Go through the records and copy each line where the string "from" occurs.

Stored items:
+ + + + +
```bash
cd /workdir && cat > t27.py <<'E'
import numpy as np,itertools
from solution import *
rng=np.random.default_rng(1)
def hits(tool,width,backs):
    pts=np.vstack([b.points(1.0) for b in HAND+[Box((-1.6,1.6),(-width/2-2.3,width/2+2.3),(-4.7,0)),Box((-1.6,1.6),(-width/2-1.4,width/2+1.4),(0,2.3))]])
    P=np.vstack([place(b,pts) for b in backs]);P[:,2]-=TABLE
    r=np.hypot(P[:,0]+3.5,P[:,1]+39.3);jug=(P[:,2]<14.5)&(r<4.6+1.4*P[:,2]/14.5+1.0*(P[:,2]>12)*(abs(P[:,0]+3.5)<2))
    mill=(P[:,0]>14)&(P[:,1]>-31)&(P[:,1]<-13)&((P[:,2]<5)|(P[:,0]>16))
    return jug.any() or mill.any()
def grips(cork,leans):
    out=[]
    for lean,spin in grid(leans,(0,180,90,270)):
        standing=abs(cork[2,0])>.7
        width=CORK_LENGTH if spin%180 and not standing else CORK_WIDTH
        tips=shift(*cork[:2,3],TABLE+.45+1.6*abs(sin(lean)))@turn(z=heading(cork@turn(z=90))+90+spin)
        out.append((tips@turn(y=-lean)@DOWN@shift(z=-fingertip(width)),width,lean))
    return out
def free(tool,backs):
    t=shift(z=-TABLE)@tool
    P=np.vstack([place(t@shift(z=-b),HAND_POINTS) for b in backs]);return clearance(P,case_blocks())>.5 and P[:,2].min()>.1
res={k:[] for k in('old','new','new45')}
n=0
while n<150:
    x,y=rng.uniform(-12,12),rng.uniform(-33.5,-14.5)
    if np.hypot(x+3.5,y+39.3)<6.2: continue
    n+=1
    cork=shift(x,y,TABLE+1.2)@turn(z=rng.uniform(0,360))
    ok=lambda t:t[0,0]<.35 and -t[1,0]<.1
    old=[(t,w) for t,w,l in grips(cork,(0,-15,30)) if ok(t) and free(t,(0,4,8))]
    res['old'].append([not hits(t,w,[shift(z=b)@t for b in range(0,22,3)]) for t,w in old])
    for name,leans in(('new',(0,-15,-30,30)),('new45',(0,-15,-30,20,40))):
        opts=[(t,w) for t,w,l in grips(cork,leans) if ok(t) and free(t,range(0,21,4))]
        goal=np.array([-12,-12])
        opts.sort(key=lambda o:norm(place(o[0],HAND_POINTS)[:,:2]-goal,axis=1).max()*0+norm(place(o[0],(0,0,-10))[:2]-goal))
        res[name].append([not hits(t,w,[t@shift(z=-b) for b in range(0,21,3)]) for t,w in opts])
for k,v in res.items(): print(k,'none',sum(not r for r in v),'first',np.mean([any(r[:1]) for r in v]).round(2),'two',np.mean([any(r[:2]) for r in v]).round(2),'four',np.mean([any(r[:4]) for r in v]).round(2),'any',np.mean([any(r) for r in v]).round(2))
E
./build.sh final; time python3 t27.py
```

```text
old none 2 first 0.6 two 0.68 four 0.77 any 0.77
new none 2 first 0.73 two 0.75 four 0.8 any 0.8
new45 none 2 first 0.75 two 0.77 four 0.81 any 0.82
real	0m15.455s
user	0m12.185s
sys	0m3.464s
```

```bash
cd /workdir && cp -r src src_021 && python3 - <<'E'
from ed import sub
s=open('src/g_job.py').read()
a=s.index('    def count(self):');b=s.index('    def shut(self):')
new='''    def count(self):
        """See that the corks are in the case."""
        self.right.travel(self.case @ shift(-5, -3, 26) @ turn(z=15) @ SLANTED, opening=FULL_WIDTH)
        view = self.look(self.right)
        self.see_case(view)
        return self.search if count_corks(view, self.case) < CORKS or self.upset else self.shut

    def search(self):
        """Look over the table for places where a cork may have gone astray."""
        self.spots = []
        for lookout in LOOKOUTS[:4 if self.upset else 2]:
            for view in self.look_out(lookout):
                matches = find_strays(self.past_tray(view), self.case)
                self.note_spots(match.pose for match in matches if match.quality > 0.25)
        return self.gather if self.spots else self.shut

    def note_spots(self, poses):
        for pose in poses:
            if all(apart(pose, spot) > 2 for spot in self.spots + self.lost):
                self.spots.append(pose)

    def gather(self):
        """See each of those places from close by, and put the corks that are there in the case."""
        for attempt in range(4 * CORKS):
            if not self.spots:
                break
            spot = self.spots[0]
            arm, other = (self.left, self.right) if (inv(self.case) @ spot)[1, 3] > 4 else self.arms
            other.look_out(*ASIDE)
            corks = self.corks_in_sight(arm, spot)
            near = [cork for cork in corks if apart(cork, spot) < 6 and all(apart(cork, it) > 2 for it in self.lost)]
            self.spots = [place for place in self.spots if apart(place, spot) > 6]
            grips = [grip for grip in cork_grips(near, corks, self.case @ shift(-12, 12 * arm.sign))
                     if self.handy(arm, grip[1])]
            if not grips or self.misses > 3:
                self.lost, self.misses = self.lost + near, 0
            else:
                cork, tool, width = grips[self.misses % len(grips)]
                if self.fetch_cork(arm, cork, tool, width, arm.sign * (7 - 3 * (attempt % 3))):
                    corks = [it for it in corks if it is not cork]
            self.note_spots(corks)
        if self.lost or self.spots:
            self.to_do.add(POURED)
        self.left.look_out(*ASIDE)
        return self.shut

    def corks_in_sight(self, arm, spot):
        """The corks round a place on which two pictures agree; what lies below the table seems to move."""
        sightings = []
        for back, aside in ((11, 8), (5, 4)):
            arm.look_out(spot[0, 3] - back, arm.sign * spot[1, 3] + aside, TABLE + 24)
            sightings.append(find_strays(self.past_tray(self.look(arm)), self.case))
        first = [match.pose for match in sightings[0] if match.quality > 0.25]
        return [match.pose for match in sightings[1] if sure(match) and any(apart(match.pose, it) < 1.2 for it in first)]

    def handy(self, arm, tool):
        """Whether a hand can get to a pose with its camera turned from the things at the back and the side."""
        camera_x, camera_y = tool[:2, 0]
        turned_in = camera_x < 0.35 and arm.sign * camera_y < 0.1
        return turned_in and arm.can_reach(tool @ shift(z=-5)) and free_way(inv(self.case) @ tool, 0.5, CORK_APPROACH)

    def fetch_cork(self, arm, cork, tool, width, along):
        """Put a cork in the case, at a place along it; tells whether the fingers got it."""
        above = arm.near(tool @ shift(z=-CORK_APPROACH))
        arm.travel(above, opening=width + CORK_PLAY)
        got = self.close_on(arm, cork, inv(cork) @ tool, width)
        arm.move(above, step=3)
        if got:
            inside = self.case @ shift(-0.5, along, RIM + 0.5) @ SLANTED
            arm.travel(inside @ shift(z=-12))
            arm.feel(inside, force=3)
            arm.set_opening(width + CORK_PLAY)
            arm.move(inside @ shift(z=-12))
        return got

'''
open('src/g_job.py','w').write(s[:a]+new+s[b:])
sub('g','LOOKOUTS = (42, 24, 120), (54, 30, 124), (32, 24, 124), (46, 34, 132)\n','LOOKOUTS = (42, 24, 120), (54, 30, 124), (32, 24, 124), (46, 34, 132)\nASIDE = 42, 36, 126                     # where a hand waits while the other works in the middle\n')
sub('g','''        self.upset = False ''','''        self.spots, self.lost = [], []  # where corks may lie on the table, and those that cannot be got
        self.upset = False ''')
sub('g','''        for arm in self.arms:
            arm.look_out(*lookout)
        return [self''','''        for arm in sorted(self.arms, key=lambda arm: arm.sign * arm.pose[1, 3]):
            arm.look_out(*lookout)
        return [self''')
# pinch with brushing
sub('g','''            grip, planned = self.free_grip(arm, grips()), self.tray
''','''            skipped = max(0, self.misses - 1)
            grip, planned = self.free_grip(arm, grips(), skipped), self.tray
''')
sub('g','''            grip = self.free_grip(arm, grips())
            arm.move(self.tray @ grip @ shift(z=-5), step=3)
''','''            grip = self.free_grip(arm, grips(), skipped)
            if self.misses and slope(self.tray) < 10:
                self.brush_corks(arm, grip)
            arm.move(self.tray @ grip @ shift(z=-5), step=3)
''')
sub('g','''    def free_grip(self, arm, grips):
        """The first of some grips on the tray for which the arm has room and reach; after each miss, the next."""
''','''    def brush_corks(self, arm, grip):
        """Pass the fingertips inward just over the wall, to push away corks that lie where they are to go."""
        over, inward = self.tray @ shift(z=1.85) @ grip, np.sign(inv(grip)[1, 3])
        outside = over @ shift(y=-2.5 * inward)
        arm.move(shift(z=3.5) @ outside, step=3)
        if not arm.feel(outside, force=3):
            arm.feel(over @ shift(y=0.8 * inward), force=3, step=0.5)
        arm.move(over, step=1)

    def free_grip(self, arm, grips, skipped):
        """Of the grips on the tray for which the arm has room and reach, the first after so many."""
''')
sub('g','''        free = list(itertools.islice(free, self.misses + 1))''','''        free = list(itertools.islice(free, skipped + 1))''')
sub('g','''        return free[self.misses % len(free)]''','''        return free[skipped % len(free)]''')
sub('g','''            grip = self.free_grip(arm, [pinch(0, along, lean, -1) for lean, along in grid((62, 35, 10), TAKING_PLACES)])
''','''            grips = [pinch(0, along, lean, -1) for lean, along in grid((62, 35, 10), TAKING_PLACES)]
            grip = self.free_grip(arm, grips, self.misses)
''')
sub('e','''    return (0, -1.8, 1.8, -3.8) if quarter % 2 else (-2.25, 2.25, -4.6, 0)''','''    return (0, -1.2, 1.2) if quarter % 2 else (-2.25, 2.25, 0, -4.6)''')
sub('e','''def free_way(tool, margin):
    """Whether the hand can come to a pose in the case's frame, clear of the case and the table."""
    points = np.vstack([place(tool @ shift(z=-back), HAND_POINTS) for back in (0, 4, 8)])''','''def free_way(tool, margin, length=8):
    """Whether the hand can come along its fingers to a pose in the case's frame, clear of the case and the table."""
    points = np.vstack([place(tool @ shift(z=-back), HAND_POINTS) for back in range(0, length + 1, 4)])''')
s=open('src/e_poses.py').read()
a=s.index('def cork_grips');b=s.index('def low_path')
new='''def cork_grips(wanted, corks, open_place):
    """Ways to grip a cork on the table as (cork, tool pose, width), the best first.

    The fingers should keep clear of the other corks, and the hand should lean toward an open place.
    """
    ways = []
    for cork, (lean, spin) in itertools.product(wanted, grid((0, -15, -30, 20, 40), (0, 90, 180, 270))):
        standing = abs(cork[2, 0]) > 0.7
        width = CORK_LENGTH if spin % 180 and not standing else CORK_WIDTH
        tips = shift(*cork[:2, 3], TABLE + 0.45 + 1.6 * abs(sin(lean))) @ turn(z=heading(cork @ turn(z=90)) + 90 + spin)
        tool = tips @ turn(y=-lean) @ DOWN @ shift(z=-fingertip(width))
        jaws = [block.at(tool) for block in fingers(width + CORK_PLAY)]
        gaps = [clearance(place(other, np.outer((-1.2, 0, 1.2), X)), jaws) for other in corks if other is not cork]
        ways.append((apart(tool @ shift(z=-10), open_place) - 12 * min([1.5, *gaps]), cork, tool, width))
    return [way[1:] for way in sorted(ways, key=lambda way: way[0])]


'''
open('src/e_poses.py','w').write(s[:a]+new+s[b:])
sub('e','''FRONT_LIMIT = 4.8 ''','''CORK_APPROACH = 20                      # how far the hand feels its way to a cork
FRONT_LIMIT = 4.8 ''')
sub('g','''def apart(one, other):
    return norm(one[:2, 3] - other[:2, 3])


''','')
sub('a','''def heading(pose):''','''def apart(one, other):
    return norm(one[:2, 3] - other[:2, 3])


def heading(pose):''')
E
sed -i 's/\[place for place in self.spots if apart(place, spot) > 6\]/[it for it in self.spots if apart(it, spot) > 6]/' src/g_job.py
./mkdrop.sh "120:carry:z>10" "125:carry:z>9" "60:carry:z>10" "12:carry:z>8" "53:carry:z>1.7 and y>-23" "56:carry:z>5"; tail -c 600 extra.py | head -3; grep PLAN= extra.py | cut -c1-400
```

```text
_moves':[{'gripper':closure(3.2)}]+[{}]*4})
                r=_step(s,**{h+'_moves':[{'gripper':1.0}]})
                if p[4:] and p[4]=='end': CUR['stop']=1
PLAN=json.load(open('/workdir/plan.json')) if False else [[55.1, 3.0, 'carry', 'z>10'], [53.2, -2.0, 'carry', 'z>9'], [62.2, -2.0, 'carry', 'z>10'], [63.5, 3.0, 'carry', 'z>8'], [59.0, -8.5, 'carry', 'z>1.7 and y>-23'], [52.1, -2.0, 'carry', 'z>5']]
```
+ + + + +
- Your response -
from solution import *
from ed import sub
        """See each of those places from close by, and put the corks that are there in the case."""
        """Whether a hand can get to a pose with its camera turned from the things at the back and the side."""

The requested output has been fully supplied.